Hyperthermia is no joke. Humans need to have access to enough liquids in order to allow the cooling effects of sweating to work. If the body becomes overheated, many systems in the body can crash.
Solar panels have a lot in common with humans in this regard; they don’t work very well when overheated – not surprising when they are positioned to face the sun for most of the day.
Researchers Have Found Out How to Make Solar Panels Sweat
A jubilant Liangbing Hu, from College Park in Maryland University, has made progress developing a state of the art atmospheric water collector. He calls it a highly simple and effective way to instantly boost efficiency by retrofitting existing solar panels with the device.
Materials Scientist, Jun Zhou, from the Science & Technology focused University of Huazhong, says that in this technological field, engineers and scientists have struggled to find a way to boost solar panel power conversion efficiency by 0.1% – an amount that would lead to a significant 1% economic gain.
More Than 25 Degrees Temperature Drops Solar Panel Efficiency
With worldwide solar power capacity at more than 600 gigawatts, global energy provided by the sun currently sits at around 3%. Materials scientists aim to increase that amount x 5 over the next ten years. Most solar panels convert sunlight to electricity using silicon.
Typical solar panel silicon cells can convert approximately 20% of the sun’s rays into current when it hits them. The rest (80%) is turned into heat. This is where the problems arise, because this residual warmth can overheat solar panels by as much as 40°C/104°F.
For every 1 degree over 25°C/77°F, solar panel efficiency drops. This is why solar panels need to be retrofitted with a device that allows them to release this heat.
Cooling Solar Panels: The Research
For many years, researchers have been able to show that by cooling solar panels with water, efficiency and output is significantly improved. Water-cooling systems are even sold by some solar panel installation companies. However, these setups require plentiful supplies of readily available water, in addition to pumps, pipes and storage tanks. This is not the ideal solution to use in dry climates or even developing countries with poor infrastructure.
Welcome to the Atmospheric Water Collector
Materials scientists, like Jun and Liangbing, have been active in designing substances that are able to extract water vapour out of the air, condense it, and turn it into drinking water. The best material for this action so far is a gel that allows for the absorption of precipitation (water vapour) at night. This is the best time for this to happen as it’s when the surrounding air is at its coolest and humidity levels are high.
collecting water to cool down solar panels
This gel is a blend of carbon nanotubes suspended in polymers. Water-magnetizing calcium chloride salts inside the nanotubules cause the vapour to form condensation which then turns into droplets of water. The gel holds the water until released.
When it starts getting hotter during the day, that’s when the gel releases the water. The gel is covered by a transparent plastic in which the water droplets are trapped. Having nowhere else to run to, the condensation stays liquid and flows into an attached storage container.

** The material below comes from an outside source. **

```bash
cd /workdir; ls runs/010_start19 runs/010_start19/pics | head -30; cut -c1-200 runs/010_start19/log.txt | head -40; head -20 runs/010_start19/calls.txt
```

It is this technology that is being transformed into a coolant material for solar panels. Materials scientists have completed successful research using a 1cm thick sheet of the polymer gel underneath a standard silicon panel.
The idea was to use the condensation the gel had pulled out of the atmosphere during the night to cool down the solar panel during the day. This form of evaporation would then cool down the panel to below 25°C in the same way the sweat evaporating from your skin cools you down.
Arid vs. Humid Climates
The amount of gel the researchers needed to attach to the solar panels depended on the climate where they were installed. A dry or arid environment required 1kg/2.2lb gel to cool down a 1 sqm panel. A humid or damp environment required only 0.3kg/0.6lb of gel. This means that water-cooled solar panels would have to be custom-made or custom-retrofitted for each individual climate.
The upshot of the research, however, indicates that this might be a worthwhile installation to consider in the future. Solar panels cooled in this way had lower temperatures by as much as 10°C/50°F, causing the cooler panels to increase electrical output by 15% to 19%.
Are There Any Drawbacks to Atmospheric Water Collecting?
With an increase in solar panel efficiency that significant, people might be asking themselves if there are any drawbacks to adding the polymer gel. Materials scientist, Zhou, counters any doubts with the reassurance that the gel applications are being refined all the time.
In answer to the possibility of the calcium chloride salts dissolving in the rain, he said that the water-based gel is installed underneath the panel where the rain cannot penetrate. In the meantime, Zhou and other materials scientists are working on the creation of a second generation hydrogel that won’t degrade when exposed to rain.
They further state that this technology could expand and be used to trap any dust particles and debris that land on top of solar panels – thus solving yet another power-draining problem at the same time.
Any excess water vapour collected by the gels could be stored and used for drinking water. This would be of huge benefit in desert and arid environments (or in Auckland those days unfortunately).
Water provision capabilities as well as power increases? Sounds like solar panel atmospheric water collectors will be coming to an green energy installation provider to you very soon!